Shares in Woodford Patient Capital Trust (LSE: WPCT) have lost more than 15% of their value since the troubles with manager Neil Woodford’s flagship Equity Income fund came to light on Tuesday. Could a similar problem to that afflicting the fund affect the investment trust?
There’s a key difference. With the Equity Income fund, investments have to be sold to give clients their money back, and the fund has a lot invested in illiquid and unquoted stocks, making that a bit tricky. And its liquid investments are already significantly diminished after the withdrawal of £560m in the past month or so.
Investment trust
That doesn’t happen with an investment trust, which is a closed-end fund and is immune to client selling. No cash is ever added to or withdrawn from it, and investors simply buy and sell shares in the fund instead. What happens if shareholders want to sell and run for the hills? If there are more sellers than buyers, the share price will simply fall in order to attract buyers.

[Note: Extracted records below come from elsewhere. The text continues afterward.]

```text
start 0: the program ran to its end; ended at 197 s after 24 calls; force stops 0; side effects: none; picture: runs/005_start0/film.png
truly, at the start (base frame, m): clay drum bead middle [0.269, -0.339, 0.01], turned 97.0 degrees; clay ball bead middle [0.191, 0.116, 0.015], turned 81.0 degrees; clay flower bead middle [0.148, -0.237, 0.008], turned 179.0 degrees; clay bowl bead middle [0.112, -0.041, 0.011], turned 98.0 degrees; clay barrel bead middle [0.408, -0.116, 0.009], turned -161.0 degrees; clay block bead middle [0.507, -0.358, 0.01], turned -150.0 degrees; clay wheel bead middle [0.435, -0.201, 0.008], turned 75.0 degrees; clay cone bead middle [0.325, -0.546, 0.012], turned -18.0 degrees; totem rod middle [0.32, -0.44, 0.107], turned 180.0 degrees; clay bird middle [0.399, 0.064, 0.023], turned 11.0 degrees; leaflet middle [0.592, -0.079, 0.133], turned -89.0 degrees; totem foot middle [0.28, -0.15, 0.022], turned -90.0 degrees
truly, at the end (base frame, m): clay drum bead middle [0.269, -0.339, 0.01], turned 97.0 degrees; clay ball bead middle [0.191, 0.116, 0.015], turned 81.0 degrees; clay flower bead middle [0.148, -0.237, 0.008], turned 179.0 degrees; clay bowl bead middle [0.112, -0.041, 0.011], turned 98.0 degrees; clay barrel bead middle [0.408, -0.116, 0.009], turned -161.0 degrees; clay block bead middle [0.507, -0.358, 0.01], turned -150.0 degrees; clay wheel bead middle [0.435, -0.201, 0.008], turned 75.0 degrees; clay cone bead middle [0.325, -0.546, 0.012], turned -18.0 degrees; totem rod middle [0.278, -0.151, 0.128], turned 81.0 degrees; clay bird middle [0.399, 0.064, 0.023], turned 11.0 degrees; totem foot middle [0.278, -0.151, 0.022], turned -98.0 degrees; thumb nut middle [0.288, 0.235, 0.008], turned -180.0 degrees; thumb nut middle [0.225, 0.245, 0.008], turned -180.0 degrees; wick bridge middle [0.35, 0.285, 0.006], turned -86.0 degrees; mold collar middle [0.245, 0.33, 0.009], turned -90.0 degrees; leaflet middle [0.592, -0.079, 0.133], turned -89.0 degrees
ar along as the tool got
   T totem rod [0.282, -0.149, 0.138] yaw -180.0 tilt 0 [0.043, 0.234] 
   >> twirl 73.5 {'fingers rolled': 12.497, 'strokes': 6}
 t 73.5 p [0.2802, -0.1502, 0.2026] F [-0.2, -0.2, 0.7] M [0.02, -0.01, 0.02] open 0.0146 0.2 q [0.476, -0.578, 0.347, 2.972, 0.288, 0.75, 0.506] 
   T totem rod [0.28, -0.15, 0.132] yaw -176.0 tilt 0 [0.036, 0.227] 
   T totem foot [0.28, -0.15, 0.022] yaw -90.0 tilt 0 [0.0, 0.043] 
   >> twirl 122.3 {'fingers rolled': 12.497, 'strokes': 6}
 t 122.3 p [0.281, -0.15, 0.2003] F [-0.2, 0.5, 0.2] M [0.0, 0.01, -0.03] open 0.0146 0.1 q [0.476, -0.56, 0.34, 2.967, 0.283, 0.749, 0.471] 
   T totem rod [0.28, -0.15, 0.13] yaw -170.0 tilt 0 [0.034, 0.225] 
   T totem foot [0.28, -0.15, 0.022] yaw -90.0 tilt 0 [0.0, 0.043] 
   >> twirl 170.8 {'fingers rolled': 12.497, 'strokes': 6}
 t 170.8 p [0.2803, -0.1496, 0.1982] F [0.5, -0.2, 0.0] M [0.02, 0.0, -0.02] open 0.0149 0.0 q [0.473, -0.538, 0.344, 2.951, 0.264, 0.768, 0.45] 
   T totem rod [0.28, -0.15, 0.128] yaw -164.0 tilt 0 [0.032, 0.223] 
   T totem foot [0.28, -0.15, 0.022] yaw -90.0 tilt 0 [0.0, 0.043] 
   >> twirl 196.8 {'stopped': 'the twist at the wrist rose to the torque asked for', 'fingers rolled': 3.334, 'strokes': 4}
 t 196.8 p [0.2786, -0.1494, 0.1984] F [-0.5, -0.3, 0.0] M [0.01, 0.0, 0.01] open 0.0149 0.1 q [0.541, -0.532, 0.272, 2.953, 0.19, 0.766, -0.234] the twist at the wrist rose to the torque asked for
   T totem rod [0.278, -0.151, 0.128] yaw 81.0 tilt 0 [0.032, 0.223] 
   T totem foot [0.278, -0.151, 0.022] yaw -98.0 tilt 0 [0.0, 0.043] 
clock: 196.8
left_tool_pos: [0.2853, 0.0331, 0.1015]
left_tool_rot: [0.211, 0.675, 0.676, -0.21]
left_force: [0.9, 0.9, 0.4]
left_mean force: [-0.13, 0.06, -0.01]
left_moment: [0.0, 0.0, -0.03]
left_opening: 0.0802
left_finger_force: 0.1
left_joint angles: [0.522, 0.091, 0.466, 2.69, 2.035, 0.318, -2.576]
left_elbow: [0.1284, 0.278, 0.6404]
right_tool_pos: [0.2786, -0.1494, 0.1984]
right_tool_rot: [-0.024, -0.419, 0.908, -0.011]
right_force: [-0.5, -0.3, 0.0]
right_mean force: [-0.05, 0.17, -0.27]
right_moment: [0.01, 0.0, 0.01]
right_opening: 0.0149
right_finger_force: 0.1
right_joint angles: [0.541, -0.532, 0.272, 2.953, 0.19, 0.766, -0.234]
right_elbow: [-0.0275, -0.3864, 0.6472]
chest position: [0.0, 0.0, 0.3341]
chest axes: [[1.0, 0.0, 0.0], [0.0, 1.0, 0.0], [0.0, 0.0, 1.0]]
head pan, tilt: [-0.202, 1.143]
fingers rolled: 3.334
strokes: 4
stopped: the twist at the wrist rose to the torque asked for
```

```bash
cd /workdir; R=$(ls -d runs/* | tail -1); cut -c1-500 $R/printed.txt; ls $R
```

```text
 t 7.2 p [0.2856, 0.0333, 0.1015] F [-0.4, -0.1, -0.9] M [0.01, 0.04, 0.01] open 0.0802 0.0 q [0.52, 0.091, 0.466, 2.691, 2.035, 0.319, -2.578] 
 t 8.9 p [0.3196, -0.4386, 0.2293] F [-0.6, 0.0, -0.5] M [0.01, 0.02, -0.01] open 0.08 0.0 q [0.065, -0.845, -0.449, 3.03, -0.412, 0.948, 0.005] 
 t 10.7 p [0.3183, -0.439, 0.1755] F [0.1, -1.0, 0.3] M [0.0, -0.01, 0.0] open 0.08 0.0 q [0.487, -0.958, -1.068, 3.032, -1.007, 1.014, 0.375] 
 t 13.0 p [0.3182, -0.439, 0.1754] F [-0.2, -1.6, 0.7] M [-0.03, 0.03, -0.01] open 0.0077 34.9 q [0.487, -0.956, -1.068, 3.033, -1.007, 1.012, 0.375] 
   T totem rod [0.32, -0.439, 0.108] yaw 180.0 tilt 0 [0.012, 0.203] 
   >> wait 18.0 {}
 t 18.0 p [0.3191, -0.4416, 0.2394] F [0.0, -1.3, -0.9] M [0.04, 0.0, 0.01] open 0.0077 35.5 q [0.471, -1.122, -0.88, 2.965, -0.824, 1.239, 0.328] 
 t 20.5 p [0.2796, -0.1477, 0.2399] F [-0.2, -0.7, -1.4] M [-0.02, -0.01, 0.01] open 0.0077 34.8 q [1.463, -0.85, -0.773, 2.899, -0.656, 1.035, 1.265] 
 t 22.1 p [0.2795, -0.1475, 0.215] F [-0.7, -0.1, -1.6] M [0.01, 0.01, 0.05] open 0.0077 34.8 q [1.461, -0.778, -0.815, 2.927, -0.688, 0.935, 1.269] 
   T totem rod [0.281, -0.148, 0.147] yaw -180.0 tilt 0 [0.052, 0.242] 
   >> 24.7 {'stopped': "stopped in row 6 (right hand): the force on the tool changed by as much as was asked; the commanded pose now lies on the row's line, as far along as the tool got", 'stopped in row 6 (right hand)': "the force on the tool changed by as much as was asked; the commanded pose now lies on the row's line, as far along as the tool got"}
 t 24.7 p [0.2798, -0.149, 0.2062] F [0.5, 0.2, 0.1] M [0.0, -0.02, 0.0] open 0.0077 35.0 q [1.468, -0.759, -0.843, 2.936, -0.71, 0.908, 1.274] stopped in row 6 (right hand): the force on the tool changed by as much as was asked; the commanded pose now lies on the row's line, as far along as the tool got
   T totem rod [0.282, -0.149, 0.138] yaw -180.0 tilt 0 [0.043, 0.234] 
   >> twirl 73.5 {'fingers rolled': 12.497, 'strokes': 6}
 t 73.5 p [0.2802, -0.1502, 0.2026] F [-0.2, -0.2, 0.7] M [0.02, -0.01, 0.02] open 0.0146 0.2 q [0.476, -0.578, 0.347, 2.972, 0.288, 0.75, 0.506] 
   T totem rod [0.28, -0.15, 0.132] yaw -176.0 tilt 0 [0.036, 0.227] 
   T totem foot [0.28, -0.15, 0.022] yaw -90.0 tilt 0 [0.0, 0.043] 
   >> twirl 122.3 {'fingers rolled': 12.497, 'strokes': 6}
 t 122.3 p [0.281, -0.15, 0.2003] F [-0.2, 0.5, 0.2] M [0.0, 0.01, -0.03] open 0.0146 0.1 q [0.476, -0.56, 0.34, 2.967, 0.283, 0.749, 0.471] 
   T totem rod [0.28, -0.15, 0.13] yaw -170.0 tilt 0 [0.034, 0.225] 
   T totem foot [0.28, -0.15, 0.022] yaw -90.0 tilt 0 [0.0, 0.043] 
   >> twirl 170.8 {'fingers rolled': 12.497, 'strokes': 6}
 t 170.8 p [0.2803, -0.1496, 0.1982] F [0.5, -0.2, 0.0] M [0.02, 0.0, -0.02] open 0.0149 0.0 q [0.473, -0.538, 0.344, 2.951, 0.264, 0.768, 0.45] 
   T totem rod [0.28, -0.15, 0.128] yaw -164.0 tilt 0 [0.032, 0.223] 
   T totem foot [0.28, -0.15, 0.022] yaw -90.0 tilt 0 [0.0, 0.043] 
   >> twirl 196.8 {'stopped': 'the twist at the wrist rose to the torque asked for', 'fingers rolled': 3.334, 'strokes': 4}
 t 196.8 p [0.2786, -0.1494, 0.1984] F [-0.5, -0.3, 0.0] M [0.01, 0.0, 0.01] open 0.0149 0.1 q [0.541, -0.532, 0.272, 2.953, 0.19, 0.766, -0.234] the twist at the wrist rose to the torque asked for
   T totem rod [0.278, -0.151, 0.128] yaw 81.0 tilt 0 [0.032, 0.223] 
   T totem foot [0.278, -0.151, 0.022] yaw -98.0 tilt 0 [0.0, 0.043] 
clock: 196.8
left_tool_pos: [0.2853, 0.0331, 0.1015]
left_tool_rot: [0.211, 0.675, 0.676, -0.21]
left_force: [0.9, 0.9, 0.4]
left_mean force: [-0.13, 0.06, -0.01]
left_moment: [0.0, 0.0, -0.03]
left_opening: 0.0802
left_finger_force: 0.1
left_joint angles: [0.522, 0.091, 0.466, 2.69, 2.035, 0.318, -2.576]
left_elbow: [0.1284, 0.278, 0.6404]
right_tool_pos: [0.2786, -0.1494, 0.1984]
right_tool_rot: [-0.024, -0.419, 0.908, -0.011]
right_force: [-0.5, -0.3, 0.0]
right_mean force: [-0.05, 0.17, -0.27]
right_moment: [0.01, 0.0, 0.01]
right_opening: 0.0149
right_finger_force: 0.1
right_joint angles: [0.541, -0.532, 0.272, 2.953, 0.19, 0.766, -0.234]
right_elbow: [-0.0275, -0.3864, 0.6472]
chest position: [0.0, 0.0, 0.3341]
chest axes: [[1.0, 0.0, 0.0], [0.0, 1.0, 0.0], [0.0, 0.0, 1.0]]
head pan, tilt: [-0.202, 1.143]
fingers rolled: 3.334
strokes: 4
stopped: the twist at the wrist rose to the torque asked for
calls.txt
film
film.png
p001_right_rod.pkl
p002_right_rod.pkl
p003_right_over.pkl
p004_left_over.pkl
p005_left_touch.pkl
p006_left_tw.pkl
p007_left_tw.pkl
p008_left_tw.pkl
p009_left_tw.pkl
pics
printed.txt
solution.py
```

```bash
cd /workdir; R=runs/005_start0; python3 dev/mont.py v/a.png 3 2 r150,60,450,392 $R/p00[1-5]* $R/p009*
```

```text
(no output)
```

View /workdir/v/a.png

But the underlying value of the fund remains the same, as its investments remain intact. Well, within reason, as a number of Patient Capital’s holdings have also dropped as part of the fallout. But generally, what happens when an investment trust’s shares fall in price is that you can buy them for less than the value of the underlying investments they represent.
Looking cheap?
Woodford Patient Capital Trust shares are now trading at a discount to the trust’s net asset value (NAV) of a shade under 25%. What that means is that you can buy the rights to £1-worth of investments (at current asset valuations) for approximately 75p. We have to bear in mind that investment trusts frequently trade at discounts to NAV, but rarely to this extent.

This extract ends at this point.